Quarterly Journal of Geography
Online ISSN : 1884-1252
Print ISSN : 0916-7889
ISSN-L : 0916-7889
Volume 67, Issue 1
Displaying 1-3 of 3 articles from this issue
Original Article
  • Tadashi SUGIURA
    Article type: Original Article
    2015 Volume 67 Issue 1 Pages 1-21
    Published: 2015
    Released on J-STAGE: August 01, 2015
    JOURNAL FREE ACCESS
    This paper is an inquiry into the structural nature of urban processes in an ethnic urban space, taking as an example Little Tokyo, a Japanese ethnic business enclave in Los Angeles, California. The urban processes can be roughly divided into two categories, i.e. concrete processes such as the construction or restoration of buildings and symbolic processes such as the creation of public arts or landmarks. In the field of geography, studies on ethnic urban processes have tended to emphasize one or the other type of the above-mentioned processes. In this paper, the author has attempted to integrate both aspects of urban change based on his research of the urban processes in Little Tokyo.
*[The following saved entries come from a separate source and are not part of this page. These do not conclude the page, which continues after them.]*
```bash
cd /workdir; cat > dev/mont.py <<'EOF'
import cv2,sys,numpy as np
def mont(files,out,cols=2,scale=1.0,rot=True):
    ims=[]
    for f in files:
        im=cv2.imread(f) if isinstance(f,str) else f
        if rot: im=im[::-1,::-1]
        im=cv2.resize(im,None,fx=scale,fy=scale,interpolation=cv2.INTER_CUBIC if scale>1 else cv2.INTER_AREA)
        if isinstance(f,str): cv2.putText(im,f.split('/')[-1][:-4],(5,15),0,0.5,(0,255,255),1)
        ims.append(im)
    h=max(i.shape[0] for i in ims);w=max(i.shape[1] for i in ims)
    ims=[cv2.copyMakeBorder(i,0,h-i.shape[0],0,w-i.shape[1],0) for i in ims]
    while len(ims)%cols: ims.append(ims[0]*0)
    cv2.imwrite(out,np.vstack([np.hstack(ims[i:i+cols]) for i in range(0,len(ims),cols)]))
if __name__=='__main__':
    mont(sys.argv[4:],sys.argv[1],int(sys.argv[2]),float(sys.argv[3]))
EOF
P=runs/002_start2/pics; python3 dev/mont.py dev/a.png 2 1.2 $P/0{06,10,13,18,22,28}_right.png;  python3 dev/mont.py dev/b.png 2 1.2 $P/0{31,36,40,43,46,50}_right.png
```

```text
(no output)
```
    Postwar Little Tokyo has experienced long-term urban redevelopment processes. By the early 1960s, Little Tokyo was beginning to decline as a residential community and show signs of decay in the built environment. Under these pressures, the Little Tokyo Redevelopment Project had its official beginning in 1970, and continued until its official termination in February, 2013. By 1994, 28 redevelopment projects had been completed, which include the construction or restoration of 6 residential buildings (614 residential units in total;about 80 percent of these are affordable housing units), 2 hotels, commercial office space (c. 240,000 square feet), retail commercial space (c. 310,000 square feet), and several religious, cultural, and community facilities. Through these projects, the area of Little Tokyo was drastically transformed from a shabby and run-down ethnic ghetto into a newly renovated and modern commercial/business quarter excepting the East First Street North area where the old structures were preserved. Although redevelopment stagnated in the period from 1995 to 2013, the residential function of this area was strengthened through the development of four new large-scale residential buildings and some renovation work which added a further 609 residential units in total to this area (about 75 percent of these are market-rate housing units). Recently, three large condominiums have been developed in the vicinity of the project area adding 611 market-rate residential units in total. This kind of development has inevitably produced gentrification in and around Little Tokyo.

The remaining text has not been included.